One of my seniors at IIT Bombay after passing out told me, do not make a girl friend while at college. Please wait till you pass out and you will have the world at your feet. Now, I do not buy is argument completely but the rationale behind it is very relevant to this discussion. The kind of “bhaav” (attention/value) a girl gets at an IIT/IIM (hereby lovingly called IIX) is so highly over the board. This was acutely visible when it was 20:1 and less acutely visible when it was 4:1. But both the times, it was very much there. The power a half beautiful damsel can yield in favorable surroundings is remarkable. Her beauty sort of multiplies by a factor directly proportional to the male-female ratio! I would deliberately not cite examples to avoid getting blasted but surely you all have had you own share of experiences. But most certainly and without an iota of exaggeration, we need to shout for male equality in IIX’s!

To the best of my memory, any decent looking girl would already be committed or very seriously and sincerely be the arranged marriage kind of girl. And hence, there would be a vast male population deprived of any kind of romantic opportunities. It was not uncommon for a girl to have double digit suitors, talk about male supremacy! There always used to be large section of boys with minimal or zero interaction with any girl. Maybe it was out of the gender bias, inability or maybe it was just pure unwillingness. Whatever be the reason, the fact is that the time window was a small portion of their life. What if they faced such a scenario life long? Who would be paying the dowry in such a world and who will get burnt in the kitchen? (The editorial also mentioned that in some parts of India, men are paying a “bride price” for a wife.)

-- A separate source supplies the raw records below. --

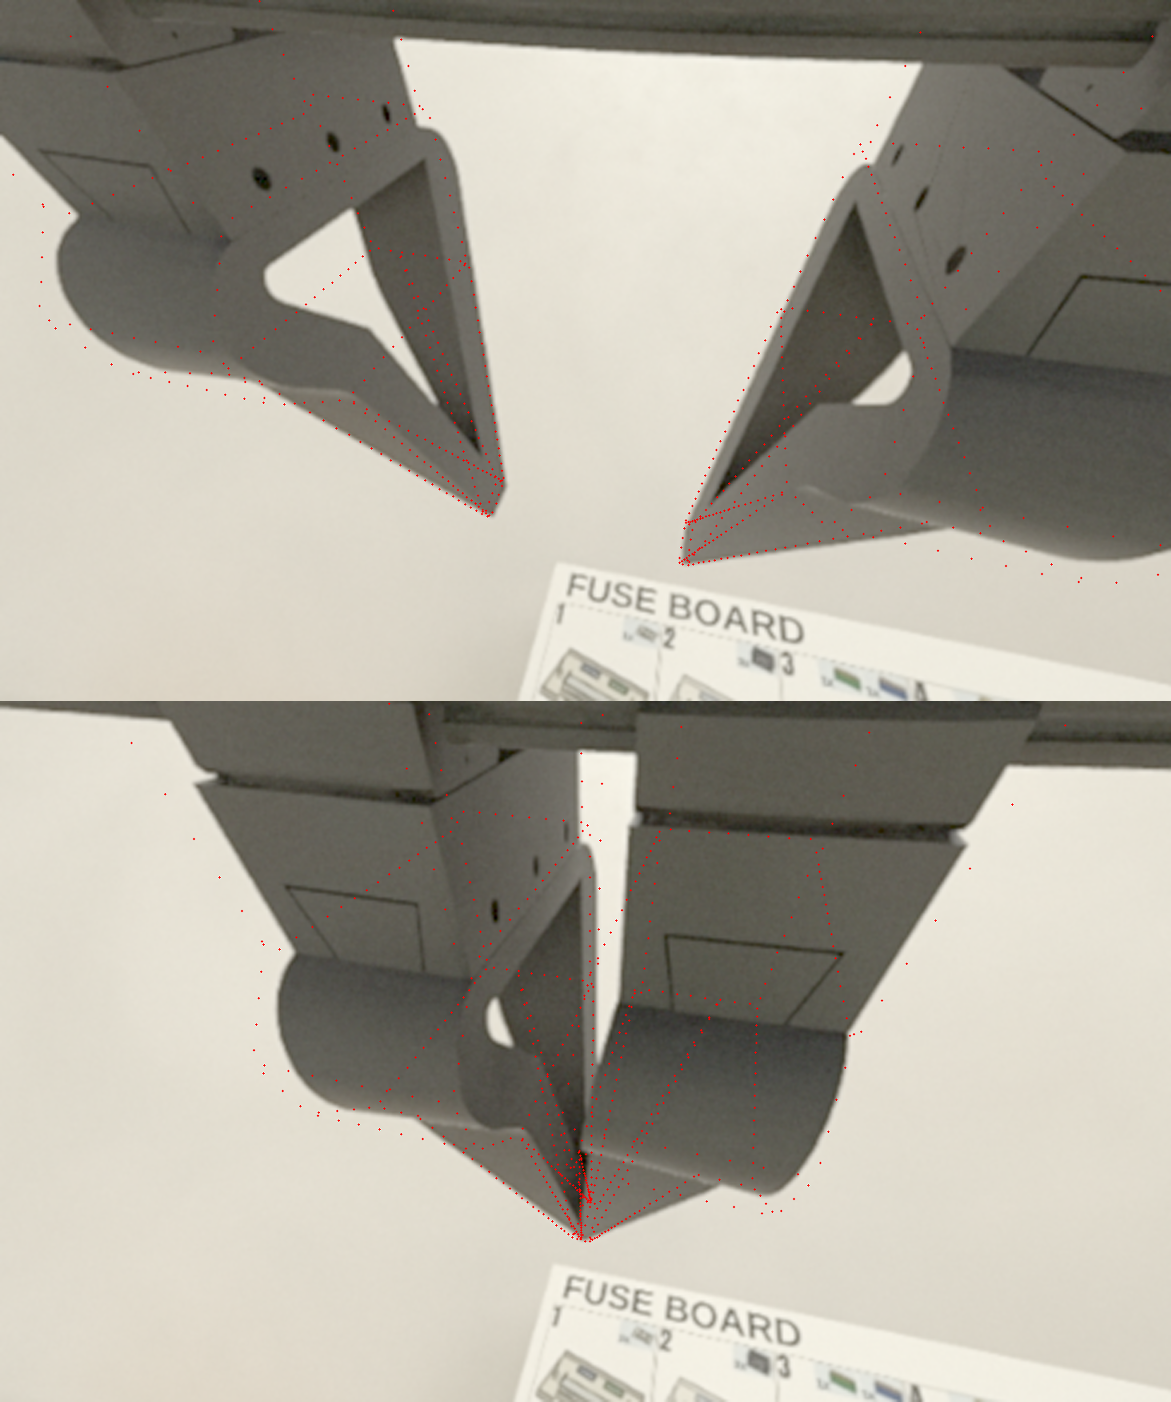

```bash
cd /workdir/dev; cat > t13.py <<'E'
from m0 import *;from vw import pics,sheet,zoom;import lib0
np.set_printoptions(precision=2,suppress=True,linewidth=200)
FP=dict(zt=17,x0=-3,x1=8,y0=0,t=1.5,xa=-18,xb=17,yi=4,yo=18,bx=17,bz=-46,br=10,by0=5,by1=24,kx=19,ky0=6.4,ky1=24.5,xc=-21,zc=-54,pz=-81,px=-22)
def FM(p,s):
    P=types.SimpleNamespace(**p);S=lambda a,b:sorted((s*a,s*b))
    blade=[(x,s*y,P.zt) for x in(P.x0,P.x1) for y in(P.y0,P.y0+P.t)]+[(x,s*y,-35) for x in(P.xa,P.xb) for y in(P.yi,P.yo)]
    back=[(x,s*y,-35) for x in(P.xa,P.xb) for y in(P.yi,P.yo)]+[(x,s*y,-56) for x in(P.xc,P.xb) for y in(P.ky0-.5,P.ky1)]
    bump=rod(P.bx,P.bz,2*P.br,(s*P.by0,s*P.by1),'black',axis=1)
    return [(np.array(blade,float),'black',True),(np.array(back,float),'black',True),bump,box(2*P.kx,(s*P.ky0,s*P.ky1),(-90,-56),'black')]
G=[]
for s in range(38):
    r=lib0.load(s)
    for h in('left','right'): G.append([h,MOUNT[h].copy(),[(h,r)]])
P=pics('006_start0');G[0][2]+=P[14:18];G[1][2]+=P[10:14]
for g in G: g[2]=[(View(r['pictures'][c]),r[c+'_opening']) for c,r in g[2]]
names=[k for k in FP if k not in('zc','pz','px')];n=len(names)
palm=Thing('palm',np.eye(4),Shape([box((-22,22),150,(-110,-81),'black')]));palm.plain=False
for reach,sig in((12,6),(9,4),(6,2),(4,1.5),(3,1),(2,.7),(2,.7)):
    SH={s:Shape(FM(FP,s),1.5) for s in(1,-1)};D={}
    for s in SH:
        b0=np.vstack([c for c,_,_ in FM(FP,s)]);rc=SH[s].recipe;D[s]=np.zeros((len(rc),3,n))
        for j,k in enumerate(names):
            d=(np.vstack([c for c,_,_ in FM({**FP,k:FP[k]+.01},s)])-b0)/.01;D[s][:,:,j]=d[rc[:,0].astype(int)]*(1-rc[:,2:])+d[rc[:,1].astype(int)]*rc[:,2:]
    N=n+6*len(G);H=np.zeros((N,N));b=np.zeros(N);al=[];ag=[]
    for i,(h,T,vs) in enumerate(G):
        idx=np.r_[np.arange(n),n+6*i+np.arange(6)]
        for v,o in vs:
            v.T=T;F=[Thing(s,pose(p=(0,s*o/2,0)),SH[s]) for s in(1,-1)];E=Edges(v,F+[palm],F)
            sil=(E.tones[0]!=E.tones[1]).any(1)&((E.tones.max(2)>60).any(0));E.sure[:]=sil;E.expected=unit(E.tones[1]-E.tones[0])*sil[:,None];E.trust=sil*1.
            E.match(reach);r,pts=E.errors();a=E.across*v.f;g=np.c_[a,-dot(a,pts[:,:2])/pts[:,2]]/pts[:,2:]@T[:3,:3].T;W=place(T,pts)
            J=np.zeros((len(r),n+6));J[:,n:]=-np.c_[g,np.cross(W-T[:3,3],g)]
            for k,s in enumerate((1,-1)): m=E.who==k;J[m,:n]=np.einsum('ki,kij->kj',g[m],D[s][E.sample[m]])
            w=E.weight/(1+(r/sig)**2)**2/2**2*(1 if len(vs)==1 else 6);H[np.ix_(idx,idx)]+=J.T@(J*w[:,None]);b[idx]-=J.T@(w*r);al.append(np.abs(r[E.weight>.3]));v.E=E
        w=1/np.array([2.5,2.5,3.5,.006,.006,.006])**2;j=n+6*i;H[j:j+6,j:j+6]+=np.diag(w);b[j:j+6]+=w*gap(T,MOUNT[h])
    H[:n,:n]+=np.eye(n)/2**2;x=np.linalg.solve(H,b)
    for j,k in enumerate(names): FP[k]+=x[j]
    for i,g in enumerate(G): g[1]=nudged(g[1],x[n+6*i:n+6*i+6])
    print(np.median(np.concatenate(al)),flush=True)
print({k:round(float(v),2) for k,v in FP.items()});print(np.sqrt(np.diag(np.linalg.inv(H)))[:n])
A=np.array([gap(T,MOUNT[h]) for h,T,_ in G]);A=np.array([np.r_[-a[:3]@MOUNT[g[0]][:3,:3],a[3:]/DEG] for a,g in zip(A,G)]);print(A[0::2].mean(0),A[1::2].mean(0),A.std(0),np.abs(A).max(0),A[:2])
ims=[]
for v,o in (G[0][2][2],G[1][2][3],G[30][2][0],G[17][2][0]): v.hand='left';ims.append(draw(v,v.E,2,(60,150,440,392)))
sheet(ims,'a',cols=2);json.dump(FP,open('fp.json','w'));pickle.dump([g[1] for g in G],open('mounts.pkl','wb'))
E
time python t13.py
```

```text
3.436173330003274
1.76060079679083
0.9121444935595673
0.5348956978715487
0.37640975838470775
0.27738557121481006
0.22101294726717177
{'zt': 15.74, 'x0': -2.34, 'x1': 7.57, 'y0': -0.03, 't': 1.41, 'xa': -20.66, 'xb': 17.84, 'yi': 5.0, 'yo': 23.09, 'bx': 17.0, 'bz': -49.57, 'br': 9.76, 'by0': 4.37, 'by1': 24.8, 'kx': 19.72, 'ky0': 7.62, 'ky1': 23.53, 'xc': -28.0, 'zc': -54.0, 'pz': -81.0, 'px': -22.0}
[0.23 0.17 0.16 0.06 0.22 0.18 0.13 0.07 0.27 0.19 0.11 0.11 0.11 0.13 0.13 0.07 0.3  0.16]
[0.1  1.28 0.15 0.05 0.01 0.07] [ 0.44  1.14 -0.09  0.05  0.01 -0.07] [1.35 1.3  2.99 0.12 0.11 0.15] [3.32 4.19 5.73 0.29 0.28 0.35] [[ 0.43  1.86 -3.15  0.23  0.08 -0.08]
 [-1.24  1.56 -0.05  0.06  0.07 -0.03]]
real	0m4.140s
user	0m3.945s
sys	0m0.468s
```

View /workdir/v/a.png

There was lovely movie “Matrubhoomi” on the same issue with a very strong social message. It portrays a population bias but retains the male supremacy of the present. I do not buy the latter part, but I strongly recommend you to watch it. Bottomline – be it physics, relationships or our world, equality is necessary for stability. The further you move, the stronger will be the force of nature moving you back to the equilibrium.